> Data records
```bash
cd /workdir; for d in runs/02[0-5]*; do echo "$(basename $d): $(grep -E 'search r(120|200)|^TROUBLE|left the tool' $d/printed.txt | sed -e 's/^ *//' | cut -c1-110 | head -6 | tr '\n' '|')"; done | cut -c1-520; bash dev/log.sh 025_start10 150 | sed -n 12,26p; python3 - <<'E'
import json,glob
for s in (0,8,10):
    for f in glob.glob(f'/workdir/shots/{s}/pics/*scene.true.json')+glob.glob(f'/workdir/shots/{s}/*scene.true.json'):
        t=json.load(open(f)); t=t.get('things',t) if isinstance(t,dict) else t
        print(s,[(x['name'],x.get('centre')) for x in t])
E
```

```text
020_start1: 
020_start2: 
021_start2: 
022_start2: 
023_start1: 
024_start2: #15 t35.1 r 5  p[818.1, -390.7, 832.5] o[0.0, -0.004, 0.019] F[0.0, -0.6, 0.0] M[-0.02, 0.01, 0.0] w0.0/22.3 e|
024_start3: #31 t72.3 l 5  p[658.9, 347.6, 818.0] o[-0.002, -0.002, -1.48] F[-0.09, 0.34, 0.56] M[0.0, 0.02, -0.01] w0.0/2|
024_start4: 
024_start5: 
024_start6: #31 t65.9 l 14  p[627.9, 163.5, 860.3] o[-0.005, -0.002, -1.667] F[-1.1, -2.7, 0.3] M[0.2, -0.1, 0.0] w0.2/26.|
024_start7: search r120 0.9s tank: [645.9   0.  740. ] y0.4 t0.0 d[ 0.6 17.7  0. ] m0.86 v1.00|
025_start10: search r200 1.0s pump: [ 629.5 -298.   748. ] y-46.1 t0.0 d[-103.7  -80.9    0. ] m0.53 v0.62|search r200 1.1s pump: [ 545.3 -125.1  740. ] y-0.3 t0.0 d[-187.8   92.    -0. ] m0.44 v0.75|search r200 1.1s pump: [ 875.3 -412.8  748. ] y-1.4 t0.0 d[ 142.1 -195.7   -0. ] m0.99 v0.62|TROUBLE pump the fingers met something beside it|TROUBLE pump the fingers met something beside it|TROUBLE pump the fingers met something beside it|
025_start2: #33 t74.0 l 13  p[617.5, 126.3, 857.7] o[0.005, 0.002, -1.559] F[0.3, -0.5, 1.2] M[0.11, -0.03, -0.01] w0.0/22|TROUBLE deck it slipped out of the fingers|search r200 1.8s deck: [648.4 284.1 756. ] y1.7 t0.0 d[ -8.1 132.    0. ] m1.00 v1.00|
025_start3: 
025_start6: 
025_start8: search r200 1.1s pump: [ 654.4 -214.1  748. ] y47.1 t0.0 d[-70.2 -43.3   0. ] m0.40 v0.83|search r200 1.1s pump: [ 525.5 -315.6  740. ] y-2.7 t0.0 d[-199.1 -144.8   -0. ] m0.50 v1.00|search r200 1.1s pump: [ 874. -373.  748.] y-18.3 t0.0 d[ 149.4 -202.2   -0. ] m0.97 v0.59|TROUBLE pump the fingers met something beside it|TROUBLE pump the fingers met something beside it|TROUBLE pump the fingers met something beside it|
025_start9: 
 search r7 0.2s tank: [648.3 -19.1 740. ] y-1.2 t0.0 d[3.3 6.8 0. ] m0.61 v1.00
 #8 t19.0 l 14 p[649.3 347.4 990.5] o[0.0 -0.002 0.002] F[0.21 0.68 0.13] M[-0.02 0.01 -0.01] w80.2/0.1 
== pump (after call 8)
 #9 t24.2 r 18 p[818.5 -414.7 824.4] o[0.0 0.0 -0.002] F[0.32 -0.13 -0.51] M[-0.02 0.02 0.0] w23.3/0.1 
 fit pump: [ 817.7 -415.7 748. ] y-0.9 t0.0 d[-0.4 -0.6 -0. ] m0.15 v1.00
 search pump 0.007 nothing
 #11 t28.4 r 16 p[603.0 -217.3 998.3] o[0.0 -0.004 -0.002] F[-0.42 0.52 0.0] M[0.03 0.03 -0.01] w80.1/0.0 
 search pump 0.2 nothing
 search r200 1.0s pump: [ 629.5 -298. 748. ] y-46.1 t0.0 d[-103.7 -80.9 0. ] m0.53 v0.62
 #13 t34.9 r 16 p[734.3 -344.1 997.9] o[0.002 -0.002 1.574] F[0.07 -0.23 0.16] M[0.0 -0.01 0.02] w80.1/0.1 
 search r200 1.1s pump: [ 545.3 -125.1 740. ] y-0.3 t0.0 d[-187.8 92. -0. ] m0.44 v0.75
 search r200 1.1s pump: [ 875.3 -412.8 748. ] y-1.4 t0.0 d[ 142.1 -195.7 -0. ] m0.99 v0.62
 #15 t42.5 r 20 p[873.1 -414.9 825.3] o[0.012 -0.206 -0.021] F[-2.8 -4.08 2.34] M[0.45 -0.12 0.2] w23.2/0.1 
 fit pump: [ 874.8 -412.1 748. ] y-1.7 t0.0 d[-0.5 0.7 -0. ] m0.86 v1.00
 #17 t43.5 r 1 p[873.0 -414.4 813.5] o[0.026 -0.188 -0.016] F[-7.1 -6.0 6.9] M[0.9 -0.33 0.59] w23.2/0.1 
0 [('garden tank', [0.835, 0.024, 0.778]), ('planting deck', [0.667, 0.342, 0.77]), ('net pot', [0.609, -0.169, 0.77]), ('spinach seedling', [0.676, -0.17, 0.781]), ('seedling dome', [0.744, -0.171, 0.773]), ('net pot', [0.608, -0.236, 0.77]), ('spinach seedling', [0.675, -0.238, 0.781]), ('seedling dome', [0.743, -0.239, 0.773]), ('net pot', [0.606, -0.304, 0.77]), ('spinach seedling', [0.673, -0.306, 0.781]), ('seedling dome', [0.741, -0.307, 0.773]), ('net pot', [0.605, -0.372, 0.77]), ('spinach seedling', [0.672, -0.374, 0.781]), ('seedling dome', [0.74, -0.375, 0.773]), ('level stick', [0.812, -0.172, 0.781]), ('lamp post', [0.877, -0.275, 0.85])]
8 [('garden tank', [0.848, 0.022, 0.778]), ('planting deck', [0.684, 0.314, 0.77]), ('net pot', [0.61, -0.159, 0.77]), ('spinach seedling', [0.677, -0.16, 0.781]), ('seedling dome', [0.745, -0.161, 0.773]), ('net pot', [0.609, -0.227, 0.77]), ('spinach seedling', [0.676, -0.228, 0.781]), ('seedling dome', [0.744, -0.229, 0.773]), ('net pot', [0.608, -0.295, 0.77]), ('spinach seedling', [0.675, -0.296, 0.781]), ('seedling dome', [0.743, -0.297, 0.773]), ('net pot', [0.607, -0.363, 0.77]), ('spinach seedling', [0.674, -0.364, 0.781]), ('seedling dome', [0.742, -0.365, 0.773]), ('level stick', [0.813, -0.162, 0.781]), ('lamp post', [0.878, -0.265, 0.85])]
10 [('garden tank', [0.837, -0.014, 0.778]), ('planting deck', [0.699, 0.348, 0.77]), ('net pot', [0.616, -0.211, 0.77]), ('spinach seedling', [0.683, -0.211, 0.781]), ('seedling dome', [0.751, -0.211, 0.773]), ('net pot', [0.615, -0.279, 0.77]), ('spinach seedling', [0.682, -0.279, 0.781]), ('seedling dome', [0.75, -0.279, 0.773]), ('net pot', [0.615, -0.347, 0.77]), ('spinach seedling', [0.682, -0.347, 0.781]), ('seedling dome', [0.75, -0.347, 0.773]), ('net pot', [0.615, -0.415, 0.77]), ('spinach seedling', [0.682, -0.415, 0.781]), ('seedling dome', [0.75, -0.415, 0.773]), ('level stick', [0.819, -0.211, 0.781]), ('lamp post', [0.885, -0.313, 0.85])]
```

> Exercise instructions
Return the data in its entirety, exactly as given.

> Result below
```bash
cd /workdir; for d in runs/02[0-5]*; do echo "$(basename $d): $(grep -E 'search r(120|200)|^TROUBLE|left the tool' $d/printed.txt | sed -e 's/^ *//' | cut -c1-110 | head -6 | tr '\n' '|')"; done | cut -c1-520; bash dev/log.sh 025_start10 150 | sed -n 12,26p; python3 - <<'E'
import json,glob
for s in (0,8,10):
    for f in glob.glob(f'/workdir/shots/{s}/pics/*scene.true.json')+glob.glob(f'/workdir/shots/{s}/*scene.true.json'):
        t=json.load(open(f)); t=t.get('things',t) if isinstance(t,dict) else t
        print(s,[(x['name'],x.get('centre')) for x in t])
E
```

```text
020_start1: 
020_start2: 
021_start2: 
022_start2: 
023_start1: 
024_start2: #15 t35.1 r 5  p[818.1, -390.7, 832.5] o[0.0, -0.004, 0.019] F[0.0, -0.6, 0.0] M[-0.02, 0.01, 0.0] w0.0/22.3 e|
024_start3: #31 t72.3 l 5  p[658.9, 347.6, 818.0] o[-0.002, -0.002, -1.48] F[-0.09, 0.34, 0.56] M[0.0, 0.02, -0.01] w0.0/2|
024_start4: 
024_start5: 
024_start6: #31 t65.9 l 14  p[627.9, 163.5, 860.3] o[-0.005, -0.002, -1.667] F[-1.1, -2.7, 0.3] M[0.2, -0.1, 0.0] w0.2/26.|
024_start7: search r120 0.9s tank: [645.9   0.  740. ] y0.4 t0.0 d[ 0.6 17.7  0. ] m0.86 v1.00|
025_start10: search r200 1.0s pump: [ 629.5 -298.   748. ] y-46.1 t0.0 d[-103.7  -80.9    0. ] m0.53 v0.62|search r200 1.1s pump: [ 545.3 -125.1  740. ] y-0.3 t0.0 d[-187.8   92.    -0. ] m0.44 v0.75|search r200 1.1s pump: [ 875.3 -412.8  748. ] y-1.4 t0.0 d[ 142.1 -195.7   -0. ] m0.99 v0.62|TROUBLE pump the fingers met something beside it|TROUBLE pump the fingers met something beside it|TROUBLE pump the fingers met something beside it|
025_start2: #33 t74.0 l 13  p[617.5, 126.3, 857.7] o[0.005, 0.002, -1.559] F[0.3, -0.5, 1.2] M[0.11, -0.03, -0.01] w0.0/22|TROUBLE deck it slipped out of the fingers|search r200 1.8s deck: [648.4 284.1 756. ] y1.7 t0.0 d[ -8.1 132.    0. ] m1.00 v1.00|
025_start3: 
025_start6: 
025_start8: search r200 1.1s pump: [ 654.4 -214.1  748. ] y47.1 t0.0 d[-70.2 -43.3   0. ] m0.40 v0.83|search r200 1.1s pump: [ 525.5 -315.6  740. ] y-2.7 t0.0 d[-199.1 -144.8   -0. ] m0.50 v1.00|search r200 1.1s pump: [ 874. -373.  748.] y-18.3 t0.0 d[ 149.4 -202.2   -0. ] m0.97 v0.59|TROUBLE pump the fingers met something beside it|TROUBLE pump the fingers met something beside it|TROUBLE pump the fingers met something beside it|
025_start9: 
 search r7 0.2s tank: [648.3 -19.1 740. ] y-1.2 t0.0 d[3.3 6.8 0. ] m0.61 v1.00
 #8 t19.0 l 14 p[649.3 347.4 990.5] o[0.0 -0.002 0.002] F[0.21 0.68 0.13] M[-0.02 0.01 -0.01] w80.2/0.1 
== pump (after call 8)
 #9 t24.2 r 18 p[818.5 -414.7 824.4] o[0.0 0.0 -0.002] F[0.32 -0.13 -0.51] M[-0.02 0.02 0.0] w23.3/0.1 
 fit pump: [ 817.7 -415.7 748. ] y-0.9 t0.0 d[-0.4 -0.6 -0. ] m0.15 v1.00
 search pump 0.007 nothing
 #11 t28.4 r 16 p[603.0 -217.3 998.3] o[0.0 -0.004 -0.002] F[-0.42 0.52 0.0] M[0.03 0.03 -0.01] w80.1/0.0 
 search pump 0.2 nothing
 search r200 1.0s pump: [ 629.5 -298. 748. ] y-46.1 t0.0 d[-103.7 -80.9 0. ] m0.53 v0.62
 #13 t34.9 r 16 p[734.3 -344.1 997.9] o[0.002 -0.002 1.574] F[0.07 -0.23 0.16] M[0.0 -0.01 0.02] w80.1/0.1 
 search r200 1.1s pump: [ 545.3 -125.1 740. ] y-0.3 t0.0 d[-187.8 92. -0. ] m0.44 v0.75
 search r200 1.1s pump: [ 875.3 -412.8 748. ] y-1.4 t0.0 d[ 142.1 -195.7 -0. ] m0.99 v0.62
 #15 t42.5 r 20 p[873.1 -414.9 825.3] o[0.012 -0.206 -0.021] F[-2.8 -4.08 2.34] M[0.45 -0.12 0.2] w23.2/0.1 
 fit pump: [ 874.8 -412.1 748. ] y-1.7 t0.0 d[-0.5 0.7 -0. ] m0.86 v1.00
 #17 t43.5 r 1 p[873.0 -414.4 813.5] o[0.026 -0.188 -0.016] F[-7.1 -6.0 6.9] M[0.9 -0.33 0.59] w23.2/0.1 
0 [('garden tank', [0.835, 0.024, 0.778]), ('planting deck', [0.667, 0.342, 0.77]), ('net pot', [0.609, -0.169, 0.77]), ('spinach seedling', [0.676, -0.17, 0.781]), ('seedling dome', [0.744, -0.171, 0.773]), ('net pot', [0.608, -0.236, 0.77]), ('spinach seedling', [0.675, -0.238, 0.781]), ('seedling dome', [0.743, -0.239, 0.773]), ('net pot', [0.606, -0.304, 0.77]), ('spinach seedling', [0.673, -0.306, 0.781]), ('seedling dome', [0.741, -0.307, 0.773]), ('net pot', [0.605, -0.372, 0.77]), ('spinach seedling', [0.672, -0.374, 0.781]), ('seedling dome', [0.74, -0.375, 0.773]), ('level stick', [0.812, -0.172, 0.781]), ('lamp post', [0.877, -0.275, 0.85])]
8 [('garden tank', [0.848, 0.022, 0.778]), ('planting deck', [0.684, 0.314, 0.77]), ('net pot', [0.61, -0.159, 0.77]), ('spinach seedling', [0.677, -0.16, 0.781]), ('seedling dome', [0.745, -0.161, 0.773]), ('net pot', [0.609, -0.227, 0.77]), ('spinach seedling', [0.676, -0.228, 0.781]), ('seedling dome', [0.744, -0.229, 0.773]), ('net pot', [0.608, -0.295, 0.77]), ('spinach seedling', [0.675, -0.296, 0.781]), ('seedling dome', [0.743, -0.297, 0.773]), ('net pot', [0.607, -0.363, 0.77]), ('spinach seedling', [0.674, -0.364, 0.781]), ('seedling dome', [0.742, -0.365, 0.773]), ('level stick', [0.813, -0.162, 0.781]), ('lamp post', [0.878, -0.265, 0.85])]
10 [('garden tank', [0.837, -0.014, 0.778]), ('planting deck', [0.699, 0.348, 0.77]), ('net pot', [0.616, -0.211, 0.77]), ('spinach seedling', [0.683, -0.211, 0.781]), ('seedling dome', [0.751, -0.211, 0.773]), ('net pot', [0.615, -0.279, 0.77]), ('spinach seedling', [0.682, -0.279, 0.781]), ('seedling dome', [0.75, -0.279, 0.773]), ('net pot', [0.615, -0.347, 0.77]), ('spinach seedling', [0.682, -0.347, 0.781]), ('seedling dome', [0.75, -0.347, 0.773]), ('net pot', [0.615, -0.415, 0.77]), ('spinach seedling', [0.682, -0.415, 0.781]), ('seedling dome', [0.75, -0.415, 0.773]), ('level stick', [0.819, -0.211, 0.781]), ('lamp post', [0.885, -0.313, 0.85])]
```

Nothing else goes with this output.